[Haskell-cafe] Naturality condition for inits

[Derek Elkins]

On Sat, 2009-03-07 at 22:18 +0000, R J wrote:
> Here's another Bird problem that's stymied me:
> 
> The function "inits" computes the list of initial segments of a list;
> its type is inits :: [a] -> [[a]].  What is the appropriate naturality
> condition for "inits"?

A natural transformation is between two Functors f and g is a
polymorphic function t :: (Functor f, Functor g) => f a -> g a.  The
naturality condition is the free theorem which states*:
for any function f :: A -> B, t . fmap f = fmap f . t
Note that fmap is being used in two different instances here.

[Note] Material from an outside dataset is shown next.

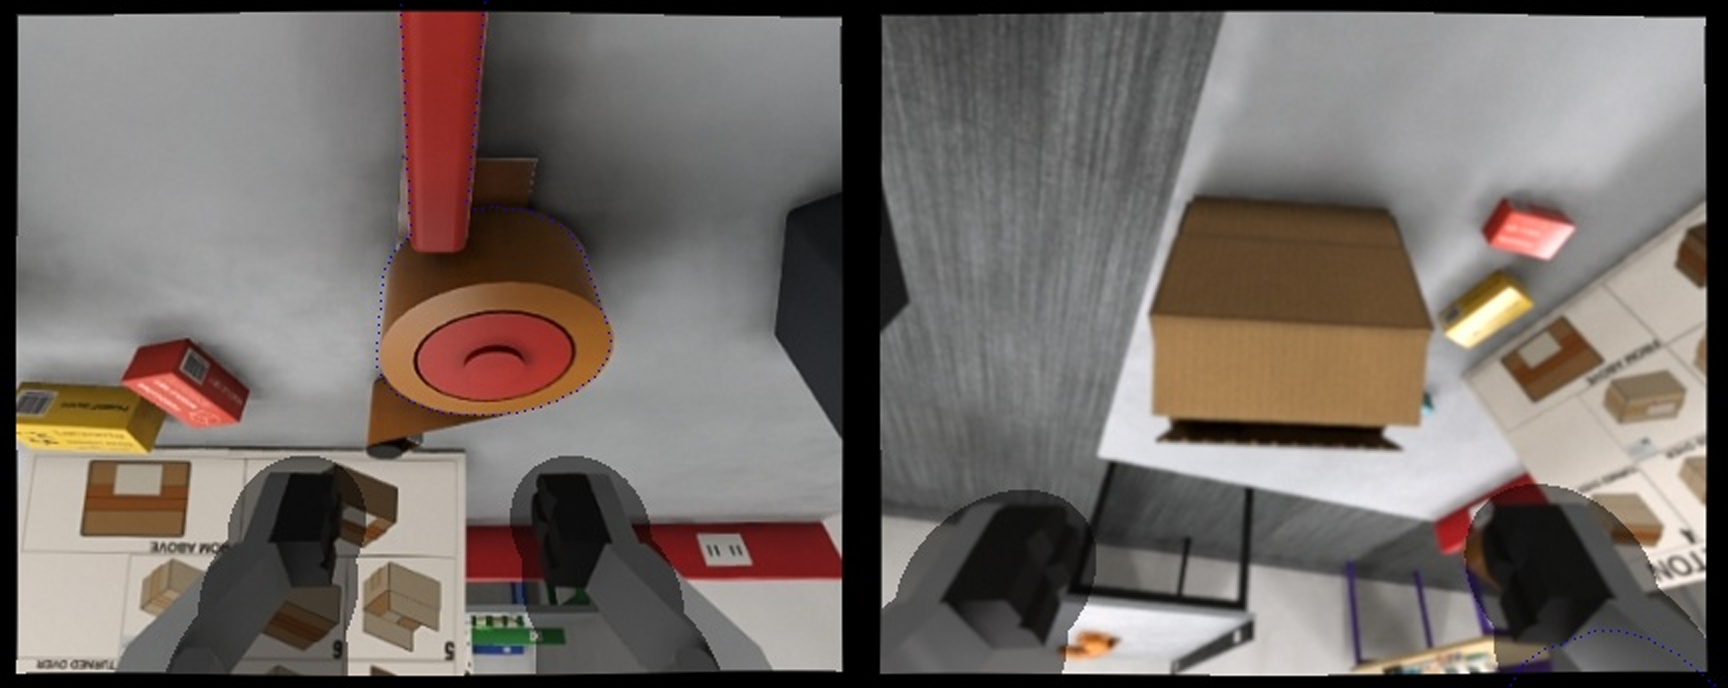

For lists, fmap = map and so we have for any polymorphic function [a] ->
[a] using reverse as a representative,
map f . reverse = reverse . map f.

inits is a natural transformation between [] and [] . [] (where . is
type-level composition and not expressible in Haskell).  Functors
compose just by composing their fmaps, so fmap for [] . [] is simply
map . map, therefore the naturality condition for inits is the
following:
for any function f :: A -> B,
inits . map f = map (map f) . inits
which you can easily prove.

* Actually there are some restrictions relating to bottom.